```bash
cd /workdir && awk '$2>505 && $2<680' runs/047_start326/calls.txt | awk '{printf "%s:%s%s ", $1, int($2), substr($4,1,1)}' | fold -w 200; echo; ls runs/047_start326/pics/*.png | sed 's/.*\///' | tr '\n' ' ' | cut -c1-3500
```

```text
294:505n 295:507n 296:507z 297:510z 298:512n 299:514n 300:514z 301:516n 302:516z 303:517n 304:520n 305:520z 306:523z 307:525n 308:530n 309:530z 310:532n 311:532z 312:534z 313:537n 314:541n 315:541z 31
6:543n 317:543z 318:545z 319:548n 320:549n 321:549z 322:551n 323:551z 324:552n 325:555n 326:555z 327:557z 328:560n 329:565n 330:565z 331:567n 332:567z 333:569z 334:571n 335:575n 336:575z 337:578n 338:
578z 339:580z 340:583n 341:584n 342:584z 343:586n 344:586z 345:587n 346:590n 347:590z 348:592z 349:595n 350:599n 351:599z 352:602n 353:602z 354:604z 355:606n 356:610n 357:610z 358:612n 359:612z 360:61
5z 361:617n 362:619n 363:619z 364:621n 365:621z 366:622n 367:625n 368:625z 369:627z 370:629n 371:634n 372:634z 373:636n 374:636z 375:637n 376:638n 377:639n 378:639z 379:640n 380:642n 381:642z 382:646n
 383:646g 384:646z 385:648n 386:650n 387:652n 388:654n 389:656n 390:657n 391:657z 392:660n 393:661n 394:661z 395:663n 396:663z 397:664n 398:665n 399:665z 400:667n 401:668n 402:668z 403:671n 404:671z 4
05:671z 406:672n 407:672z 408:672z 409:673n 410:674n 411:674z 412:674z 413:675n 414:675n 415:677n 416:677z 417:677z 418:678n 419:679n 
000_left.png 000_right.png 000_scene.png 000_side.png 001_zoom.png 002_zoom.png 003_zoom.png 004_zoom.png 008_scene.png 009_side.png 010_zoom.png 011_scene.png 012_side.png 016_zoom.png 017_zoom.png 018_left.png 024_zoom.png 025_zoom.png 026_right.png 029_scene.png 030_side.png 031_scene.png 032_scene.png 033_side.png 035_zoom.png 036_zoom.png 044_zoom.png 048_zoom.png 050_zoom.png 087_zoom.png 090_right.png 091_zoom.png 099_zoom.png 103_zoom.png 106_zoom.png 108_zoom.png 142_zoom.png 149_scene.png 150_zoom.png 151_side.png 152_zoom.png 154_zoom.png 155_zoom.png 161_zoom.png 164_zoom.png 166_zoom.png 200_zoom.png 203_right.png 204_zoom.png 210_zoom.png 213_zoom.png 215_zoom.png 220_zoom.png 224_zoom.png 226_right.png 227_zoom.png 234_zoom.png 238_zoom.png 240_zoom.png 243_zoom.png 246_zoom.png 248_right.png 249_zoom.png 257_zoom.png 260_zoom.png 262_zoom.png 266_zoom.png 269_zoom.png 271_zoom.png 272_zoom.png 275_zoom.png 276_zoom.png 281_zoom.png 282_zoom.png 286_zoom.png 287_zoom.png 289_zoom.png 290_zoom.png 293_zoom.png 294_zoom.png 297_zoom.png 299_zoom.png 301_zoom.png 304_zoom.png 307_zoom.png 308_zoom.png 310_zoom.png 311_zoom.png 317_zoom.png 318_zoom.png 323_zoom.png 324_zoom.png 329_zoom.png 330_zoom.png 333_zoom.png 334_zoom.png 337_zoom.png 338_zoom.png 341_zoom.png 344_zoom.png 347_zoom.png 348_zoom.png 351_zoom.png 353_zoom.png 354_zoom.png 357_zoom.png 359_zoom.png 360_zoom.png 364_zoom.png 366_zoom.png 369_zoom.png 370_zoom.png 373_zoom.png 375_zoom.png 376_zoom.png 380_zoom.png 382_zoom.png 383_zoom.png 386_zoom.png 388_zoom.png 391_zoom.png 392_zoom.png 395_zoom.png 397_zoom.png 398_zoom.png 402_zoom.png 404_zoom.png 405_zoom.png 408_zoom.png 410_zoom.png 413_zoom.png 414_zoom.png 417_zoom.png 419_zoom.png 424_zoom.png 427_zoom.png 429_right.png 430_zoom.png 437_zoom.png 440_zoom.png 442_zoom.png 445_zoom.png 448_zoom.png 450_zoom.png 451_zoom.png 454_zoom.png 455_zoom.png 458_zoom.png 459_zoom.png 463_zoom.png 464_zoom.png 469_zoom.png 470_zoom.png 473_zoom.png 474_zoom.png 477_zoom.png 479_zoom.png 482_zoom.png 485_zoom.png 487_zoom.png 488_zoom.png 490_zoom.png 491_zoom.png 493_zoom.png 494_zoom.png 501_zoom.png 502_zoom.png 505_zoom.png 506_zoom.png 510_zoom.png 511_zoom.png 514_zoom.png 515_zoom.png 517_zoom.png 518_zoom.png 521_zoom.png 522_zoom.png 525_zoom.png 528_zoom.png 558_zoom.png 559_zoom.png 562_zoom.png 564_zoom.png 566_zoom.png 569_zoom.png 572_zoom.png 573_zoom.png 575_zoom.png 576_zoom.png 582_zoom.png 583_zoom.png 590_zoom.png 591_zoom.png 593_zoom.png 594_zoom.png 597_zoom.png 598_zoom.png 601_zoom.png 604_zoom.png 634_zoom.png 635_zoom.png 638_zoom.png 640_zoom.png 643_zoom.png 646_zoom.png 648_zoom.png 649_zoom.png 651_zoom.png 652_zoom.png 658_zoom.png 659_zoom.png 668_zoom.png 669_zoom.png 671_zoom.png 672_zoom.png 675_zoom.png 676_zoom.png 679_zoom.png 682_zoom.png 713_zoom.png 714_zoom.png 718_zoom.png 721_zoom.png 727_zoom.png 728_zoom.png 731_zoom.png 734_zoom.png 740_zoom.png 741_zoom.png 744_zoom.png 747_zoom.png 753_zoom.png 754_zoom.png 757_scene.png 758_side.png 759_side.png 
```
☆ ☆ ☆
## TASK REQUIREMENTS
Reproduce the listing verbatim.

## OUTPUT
```bash
cd /workdir && awk '$2>505 && $2<680' runs/047_start326/calls.txt | awk '{printf "%s:%s%s ", $1, int($2), substr($4,1,1)}' | fold -w 200; echo; ls runs/047_start326/pics/*.png | sed 's/.*\///' | tr '\n' ' ' | cut -c1-3500
```

```text
294:505n 295:507n 296:507z 297:510z 298:512n 299:514n 300:514z 301:516n 302:516z 303:517n 304:520n 305:520z 306:523z 307:525n 308:530n 309:530z 310:532n 311:532z 312:534z 313:537n 314:541n 315:541z 31
6:543n 317:543z 318:545z 319:548n 320:549n 321:549z 322:551n 323:551z 324:552n 325:555n 326:555z 327:557z 328:560n 329:565n 330:565z 331:567n 332:567z 333:569z 334:571n 335:575n 336:575z 337:578n 338:
578z 339:580z 340:583n 341:584n 342:584z 343:586n 344:586z 345:587n 346:590n 347:590z 348:592z 349:595n 350:599n 351:599z 352:602n 353:602z 354:604z 355:606n 356:610n 357:610z 358:612n 359:612z 360:61
5z 361:617n 362:619n 363:619z 364:621n 365:621z 366:622n 367:625n 368:625z 369:627z 370:629n 371:634n 372:634z 373:636n 374:636z 375:637n 376:638n 377:639n 378:639z 379:640n 380:642n 381:642z 382:646n
 383:646g 384:646z 385:648n 386:650n 387:652n 388:654n 389:656n 390:657n 391:657z 392:660n 393:661n 394:661z 395:663n 396:663z 397:664n 398:665n 399:665z 400:667n 401:668n 402:668z 403:671n 404:671z 4
05:671z 406:672n 407:672z 408:672z 409:673n 410:674n 411:674z 412:674z 413:675n 414:675n 415:677n 416:677z 417:677z 418:678n 419:679n 
000_left.png 000_right.png 000_scene.png 000_side.png 001_zoom.png 002_zoom.png 003_zoom.png 004_zoom.png 008_scene.png 009_side.png 010_zoom.png 011_scene.png 012_side.png 016_zoom.png 017_zoom.png 018_left.png 024_zoom.png 025_zoom.png 026_right.png 029_scene.png 030_side.png 031_scene.png 032_scene.png 033_side.png 035_zoom.png 036_zoom.png 044_zoom.png 048_zoom.png 050_zoom.png 087_zoom.png 090_right.png 091_zoom.png 099_zoom.png 103_zoom.png 106_zoom.png 108_zoom.png 142_zoom.png 149_scene.png 150_zoom.png 151_side.png 152_zoom.png 154_zoom.png 155_zoom.png 161_zoom.png 164_zoom.png 166_zoom.png 200_zoom.png 203_right.png 204_zoom.png 210_zoom.png 213_zoom.png 215_zoom.png 220_zoom.png 224_zoom.png 226_right.png 227_zoom.png 234_zoom.png 238_zoom.png 240_zoom.png 243_zoom.png 246_zoom.png 248_right.png 249_zoom.png 257_zoom.png 260_zoom.png 262_zoom.png 266_zoom.png 269_zoom.png 271_zoom.png 272_zoom.png 275_zoom.png 276_zoom.png 281_zoom.png 282_zoom.png 286_zoom.png 287_zoom.png 289_zoom.png 290_zoom.png 293_zoom.png 294_zoom.png 297_zoom.png 299_zoom.png 301_zoom.png 304_zoom.png 307_zoom.png 308_zoom.png 310_zoom.png 311_zoom.png 317_zoom.png 318_zoom.png 323_zoom.png 324_zoom.png 329_zoom.png 330_zoom.png 333_zoom.png 334_zoom.png 337_zoom.png 338_zoom.png 341_zoom.png 344_zoom.png 347_zoom.png 348_zoom.png 351_zoom.png 353_zoom.png 354_zoom.png 357_zoom.png 359_zoom.png 360_zoom.png 364_zoom.png 366_zoom.png 369_zoom.png 370_zoom.png 373_zoom.png 375_zoom.png 376_zoom.png 380_zoom.png 382_zoom.png 383_zoom.png 386_zoom.png 388_zoom.png 391_zoom.png 392_zoom.png 395_zoom.png 397_zoom.png 398_zoom.png 402_zoom.png 404_zoom.png 405_zoom.png 408_zoom.png 410_zoom.png 413_zoom.png 414_zoom.png 417_zoom.png 419_zoom.png 424_zoom.png 427_zoom.png 429_right.png 430_zoom.png 437_zoom.png 440_zoom.png 442_zoom.png 445_zoom.png 448_zoom.png 450_zoom.png 451_zoom.png 454_zoom.png 455_zoom.png 458_zoom.png 459_zoom.png 463_zoom.png 464_zoom.png 469_zoom.png 470_zoom.png 473_zoom.png 474_zoom.png 477_zoom.png 479_zoom.png 482_zoom.png 485_zoom.png 487_zoom.png 488_zoom.png 490_zoom.png 491_zoom.png 493_zoom.png 494_zoom.png 501_zoom.png 502_zoom.png 505_zoom.png 506_zoom.png 510_zoom.png 511_zoom.png 514_zoom.png 515_zoom.png 517_zoom.png 518_zoom.png 521_zoom.png 522_zoom.png 525_zoom.png 528_zoom.png 558_zoom.png 559_zoom.png 562_zoom.png 564_zoom.png 566_zoom.png 569_zoom.png 572_zoom.png 573_zoom.png 575_zoom.png 576_zoom.png 582_zoom.png 583_zoom.png 590_zoom.png 591_zoom.png 593_zoom.png 594_zoom.png 597_zoom.png 598_zoom.png 601_zoom.png 604_zoom.png 634_zoom.png 635_zoom.png 638_zoom.png 640_zoom.png 643_zoom.png 646_zoom.png 648_zoom.png 649_zoom.png 651_zoom.png 652_zoom.png 658_zoom.png 659_zoom.png 668_zoom.png 669_zoom.png 671_zoom.png 672_zoom.png 675_zoom.png 676_zoom.png 679_zoom.png 682_zoom.png 713_zoom.png 714_zoom.png 718_zoom.png 721_zoom.png 727_zoom.png 728_zoom.png 731_zoom.png 734_zoom.png 740_zoom.png 741_zoom.png 744_zoom.png 747_zoom.png 753_zoom.png 754_zoom.png 757_scene.png 758_side.png 759_side.png 
```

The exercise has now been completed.